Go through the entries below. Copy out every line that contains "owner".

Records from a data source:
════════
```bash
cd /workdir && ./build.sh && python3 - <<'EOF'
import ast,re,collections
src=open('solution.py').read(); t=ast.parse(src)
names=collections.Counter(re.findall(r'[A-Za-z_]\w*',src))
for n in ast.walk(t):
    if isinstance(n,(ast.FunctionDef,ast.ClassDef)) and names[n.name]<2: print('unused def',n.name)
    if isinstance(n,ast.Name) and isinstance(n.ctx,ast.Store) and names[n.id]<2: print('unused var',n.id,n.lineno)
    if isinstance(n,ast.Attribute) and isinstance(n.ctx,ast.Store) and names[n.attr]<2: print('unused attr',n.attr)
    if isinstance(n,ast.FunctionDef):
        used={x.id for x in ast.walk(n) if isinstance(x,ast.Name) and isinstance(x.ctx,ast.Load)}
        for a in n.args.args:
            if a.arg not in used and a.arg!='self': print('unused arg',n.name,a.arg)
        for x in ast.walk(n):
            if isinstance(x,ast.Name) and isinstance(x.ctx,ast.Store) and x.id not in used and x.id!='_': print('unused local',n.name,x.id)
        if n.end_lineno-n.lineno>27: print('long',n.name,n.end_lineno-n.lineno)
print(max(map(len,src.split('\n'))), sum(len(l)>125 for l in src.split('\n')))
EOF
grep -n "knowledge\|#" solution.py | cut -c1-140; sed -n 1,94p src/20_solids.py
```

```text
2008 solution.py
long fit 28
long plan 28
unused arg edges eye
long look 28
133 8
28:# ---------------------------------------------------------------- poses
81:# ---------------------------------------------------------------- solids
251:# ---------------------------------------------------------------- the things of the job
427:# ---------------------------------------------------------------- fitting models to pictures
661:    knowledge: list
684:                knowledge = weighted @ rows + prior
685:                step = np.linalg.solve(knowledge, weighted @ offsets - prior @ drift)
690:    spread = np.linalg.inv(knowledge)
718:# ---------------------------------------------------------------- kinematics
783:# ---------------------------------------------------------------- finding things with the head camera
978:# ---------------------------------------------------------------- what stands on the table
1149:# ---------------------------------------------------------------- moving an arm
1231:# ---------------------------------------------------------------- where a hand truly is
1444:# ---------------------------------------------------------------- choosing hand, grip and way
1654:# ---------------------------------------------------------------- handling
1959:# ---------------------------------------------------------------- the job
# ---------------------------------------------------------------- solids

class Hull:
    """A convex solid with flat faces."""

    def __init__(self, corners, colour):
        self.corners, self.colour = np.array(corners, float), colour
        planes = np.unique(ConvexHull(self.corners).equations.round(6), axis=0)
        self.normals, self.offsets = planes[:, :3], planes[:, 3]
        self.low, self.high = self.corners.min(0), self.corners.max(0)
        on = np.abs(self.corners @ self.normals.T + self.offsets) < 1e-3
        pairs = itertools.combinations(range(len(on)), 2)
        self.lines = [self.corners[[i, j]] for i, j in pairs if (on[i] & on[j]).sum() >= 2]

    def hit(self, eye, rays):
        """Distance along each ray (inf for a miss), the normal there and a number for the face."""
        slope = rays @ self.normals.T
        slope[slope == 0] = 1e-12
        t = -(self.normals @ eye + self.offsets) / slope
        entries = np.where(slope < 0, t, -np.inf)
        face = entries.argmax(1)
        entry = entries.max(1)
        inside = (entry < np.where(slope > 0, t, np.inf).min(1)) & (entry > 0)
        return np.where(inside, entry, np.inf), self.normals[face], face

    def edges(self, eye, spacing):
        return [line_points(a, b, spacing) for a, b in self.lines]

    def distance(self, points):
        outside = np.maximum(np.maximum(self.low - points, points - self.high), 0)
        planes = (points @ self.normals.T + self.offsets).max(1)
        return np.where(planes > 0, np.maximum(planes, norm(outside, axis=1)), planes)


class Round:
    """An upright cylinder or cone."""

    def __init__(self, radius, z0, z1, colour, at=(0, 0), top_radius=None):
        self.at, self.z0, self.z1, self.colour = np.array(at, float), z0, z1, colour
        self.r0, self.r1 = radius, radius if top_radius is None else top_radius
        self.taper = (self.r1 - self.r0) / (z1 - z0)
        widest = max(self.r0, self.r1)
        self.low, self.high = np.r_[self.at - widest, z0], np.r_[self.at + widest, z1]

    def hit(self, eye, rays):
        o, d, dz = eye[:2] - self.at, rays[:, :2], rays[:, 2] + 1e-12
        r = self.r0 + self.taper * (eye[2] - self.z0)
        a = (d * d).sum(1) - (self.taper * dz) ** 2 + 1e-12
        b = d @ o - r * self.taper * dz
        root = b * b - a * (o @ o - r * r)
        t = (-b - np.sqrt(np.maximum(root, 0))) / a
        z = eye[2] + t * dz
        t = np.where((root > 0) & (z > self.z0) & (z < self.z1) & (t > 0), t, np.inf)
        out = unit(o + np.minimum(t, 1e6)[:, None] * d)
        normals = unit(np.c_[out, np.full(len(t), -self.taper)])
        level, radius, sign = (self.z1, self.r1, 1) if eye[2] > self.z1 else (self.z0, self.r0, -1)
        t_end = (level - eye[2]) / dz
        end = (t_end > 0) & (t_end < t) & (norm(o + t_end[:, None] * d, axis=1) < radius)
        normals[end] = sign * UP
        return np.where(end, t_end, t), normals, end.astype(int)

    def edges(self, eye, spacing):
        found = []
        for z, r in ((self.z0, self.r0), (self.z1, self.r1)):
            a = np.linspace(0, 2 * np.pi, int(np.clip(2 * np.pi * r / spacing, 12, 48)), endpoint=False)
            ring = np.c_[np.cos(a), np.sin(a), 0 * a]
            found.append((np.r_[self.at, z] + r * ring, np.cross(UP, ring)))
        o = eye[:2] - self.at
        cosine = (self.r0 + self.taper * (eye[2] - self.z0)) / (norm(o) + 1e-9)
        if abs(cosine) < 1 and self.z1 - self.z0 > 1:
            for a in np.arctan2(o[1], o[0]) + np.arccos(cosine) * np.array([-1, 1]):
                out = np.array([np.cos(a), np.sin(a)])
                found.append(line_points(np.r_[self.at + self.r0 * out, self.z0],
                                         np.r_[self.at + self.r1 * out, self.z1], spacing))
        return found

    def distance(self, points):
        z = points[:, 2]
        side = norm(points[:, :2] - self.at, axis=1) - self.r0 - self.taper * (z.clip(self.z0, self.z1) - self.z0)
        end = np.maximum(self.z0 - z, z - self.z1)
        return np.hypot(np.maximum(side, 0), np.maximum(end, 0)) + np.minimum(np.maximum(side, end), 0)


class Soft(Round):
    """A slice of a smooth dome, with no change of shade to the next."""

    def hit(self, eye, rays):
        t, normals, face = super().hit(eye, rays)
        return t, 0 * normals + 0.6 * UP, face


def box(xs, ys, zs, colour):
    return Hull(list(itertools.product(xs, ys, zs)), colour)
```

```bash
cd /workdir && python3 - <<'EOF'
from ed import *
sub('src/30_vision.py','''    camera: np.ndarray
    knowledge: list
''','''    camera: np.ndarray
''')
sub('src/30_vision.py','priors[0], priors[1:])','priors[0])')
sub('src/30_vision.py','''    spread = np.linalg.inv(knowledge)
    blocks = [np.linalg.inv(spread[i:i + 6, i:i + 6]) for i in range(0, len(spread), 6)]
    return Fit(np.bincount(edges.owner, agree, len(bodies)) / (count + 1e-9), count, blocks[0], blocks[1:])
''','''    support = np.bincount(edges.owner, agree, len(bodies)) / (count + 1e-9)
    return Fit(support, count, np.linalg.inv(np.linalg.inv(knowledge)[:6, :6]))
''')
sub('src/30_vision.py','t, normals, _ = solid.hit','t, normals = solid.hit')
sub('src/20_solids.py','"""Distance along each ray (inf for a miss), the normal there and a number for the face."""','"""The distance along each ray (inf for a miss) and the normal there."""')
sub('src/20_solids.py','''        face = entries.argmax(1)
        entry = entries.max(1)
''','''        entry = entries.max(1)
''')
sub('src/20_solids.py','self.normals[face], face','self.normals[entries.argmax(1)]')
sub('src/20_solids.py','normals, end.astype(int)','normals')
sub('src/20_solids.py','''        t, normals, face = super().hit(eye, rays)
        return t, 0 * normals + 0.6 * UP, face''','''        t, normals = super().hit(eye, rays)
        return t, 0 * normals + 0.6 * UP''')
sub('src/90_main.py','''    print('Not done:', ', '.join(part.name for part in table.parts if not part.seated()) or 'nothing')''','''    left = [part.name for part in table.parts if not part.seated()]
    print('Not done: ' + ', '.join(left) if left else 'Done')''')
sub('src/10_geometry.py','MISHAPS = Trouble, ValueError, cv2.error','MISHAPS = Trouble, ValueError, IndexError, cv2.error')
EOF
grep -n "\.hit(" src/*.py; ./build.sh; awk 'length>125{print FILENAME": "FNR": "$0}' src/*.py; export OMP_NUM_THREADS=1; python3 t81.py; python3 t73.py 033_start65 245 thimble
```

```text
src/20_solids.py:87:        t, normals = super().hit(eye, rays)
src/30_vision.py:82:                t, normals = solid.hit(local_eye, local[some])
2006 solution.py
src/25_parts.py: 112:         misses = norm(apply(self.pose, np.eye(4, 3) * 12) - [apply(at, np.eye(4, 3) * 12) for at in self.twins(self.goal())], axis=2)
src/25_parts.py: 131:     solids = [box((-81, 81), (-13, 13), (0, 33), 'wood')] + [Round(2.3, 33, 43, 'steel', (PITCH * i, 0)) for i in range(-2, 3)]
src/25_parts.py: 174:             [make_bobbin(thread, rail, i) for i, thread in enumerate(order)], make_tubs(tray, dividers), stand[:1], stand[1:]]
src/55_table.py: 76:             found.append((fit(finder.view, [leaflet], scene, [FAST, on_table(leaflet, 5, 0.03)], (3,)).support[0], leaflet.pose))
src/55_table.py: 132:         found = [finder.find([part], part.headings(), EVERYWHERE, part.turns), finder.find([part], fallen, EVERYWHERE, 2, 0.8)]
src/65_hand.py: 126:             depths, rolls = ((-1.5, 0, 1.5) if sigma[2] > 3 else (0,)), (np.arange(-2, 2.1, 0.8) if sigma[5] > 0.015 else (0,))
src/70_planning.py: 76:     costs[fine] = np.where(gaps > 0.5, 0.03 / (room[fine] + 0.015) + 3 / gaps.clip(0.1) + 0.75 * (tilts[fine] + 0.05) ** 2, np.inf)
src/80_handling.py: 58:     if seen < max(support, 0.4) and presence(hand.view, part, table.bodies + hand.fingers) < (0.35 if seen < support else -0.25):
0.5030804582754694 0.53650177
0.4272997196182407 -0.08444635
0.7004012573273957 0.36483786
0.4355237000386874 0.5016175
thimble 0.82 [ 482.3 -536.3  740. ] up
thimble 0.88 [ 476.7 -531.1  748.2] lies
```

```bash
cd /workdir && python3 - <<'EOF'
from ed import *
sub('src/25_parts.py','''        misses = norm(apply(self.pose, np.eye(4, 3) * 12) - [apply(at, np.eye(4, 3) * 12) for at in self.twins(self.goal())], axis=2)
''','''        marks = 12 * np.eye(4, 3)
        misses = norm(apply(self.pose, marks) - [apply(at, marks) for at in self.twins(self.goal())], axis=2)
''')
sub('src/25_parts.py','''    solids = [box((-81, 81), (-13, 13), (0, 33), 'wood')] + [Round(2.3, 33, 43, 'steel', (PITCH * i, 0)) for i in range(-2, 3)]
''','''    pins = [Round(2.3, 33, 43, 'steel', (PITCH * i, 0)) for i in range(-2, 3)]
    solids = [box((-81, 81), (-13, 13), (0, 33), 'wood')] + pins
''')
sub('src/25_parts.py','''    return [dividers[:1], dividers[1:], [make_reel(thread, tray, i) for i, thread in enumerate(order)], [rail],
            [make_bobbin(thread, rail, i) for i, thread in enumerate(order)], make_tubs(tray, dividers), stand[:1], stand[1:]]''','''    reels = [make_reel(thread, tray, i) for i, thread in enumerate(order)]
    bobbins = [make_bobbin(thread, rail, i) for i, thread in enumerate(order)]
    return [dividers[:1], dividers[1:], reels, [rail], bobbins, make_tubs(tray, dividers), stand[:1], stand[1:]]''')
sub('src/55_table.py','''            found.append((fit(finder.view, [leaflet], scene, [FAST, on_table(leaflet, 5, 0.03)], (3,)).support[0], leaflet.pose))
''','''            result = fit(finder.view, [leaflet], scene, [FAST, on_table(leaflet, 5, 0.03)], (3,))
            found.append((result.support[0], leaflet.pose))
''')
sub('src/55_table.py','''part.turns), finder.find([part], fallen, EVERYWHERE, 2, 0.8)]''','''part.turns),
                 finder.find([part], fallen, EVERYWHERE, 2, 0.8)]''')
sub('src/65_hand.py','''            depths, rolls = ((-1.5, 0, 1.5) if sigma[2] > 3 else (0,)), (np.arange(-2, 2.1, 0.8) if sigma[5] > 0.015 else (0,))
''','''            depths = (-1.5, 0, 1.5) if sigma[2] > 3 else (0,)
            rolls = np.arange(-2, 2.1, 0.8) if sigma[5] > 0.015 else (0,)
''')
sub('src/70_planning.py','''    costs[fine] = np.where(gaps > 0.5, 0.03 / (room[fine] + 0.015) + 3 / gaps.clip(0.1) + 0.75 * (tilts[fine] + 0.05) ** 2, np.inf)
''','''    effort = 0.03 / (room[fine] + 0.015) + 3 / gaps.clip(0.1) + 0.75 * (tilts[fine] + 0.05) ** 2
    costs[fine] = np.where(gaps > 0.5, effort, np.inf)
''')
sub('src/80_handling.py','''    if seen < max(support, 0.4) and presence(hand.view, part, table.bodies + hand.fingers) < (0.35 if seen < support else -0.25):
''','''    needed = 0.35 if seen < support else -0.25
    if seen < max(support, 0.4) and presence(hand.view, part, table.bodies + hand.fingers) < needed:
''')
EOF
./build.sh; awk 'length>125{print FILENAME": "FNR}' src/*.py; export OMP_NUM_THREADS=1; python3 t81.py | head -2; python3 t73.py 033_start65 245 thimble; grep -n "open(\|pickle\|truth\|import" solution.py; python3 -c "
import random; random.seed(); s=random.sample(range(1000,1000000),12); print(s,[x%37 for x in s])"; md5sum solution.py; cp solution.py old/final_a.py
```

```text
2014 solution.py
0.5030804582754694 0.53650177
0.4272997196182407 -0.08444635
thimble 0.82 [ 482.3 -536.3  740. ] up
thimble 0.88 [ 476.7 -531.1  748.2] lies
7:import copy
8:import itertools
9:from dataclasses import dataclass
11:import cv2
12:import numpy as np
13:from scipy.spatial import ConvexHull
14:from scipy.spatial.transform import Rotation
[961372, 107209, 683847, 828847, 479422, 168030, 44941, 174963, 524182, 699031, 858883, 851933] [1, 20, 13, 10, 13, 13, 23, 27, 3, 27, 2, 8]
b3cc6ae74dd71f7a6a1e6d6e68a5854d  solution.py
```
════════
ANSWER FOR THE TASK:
    return Fit(np.bincount(edges.owner, agree, len(bodies)) / (count + 1e-9), count, blocks[0], blocks[1:])
''','''    support = np.bincount(edges.owner, agree, len(bodies)) / (count + 1e-9)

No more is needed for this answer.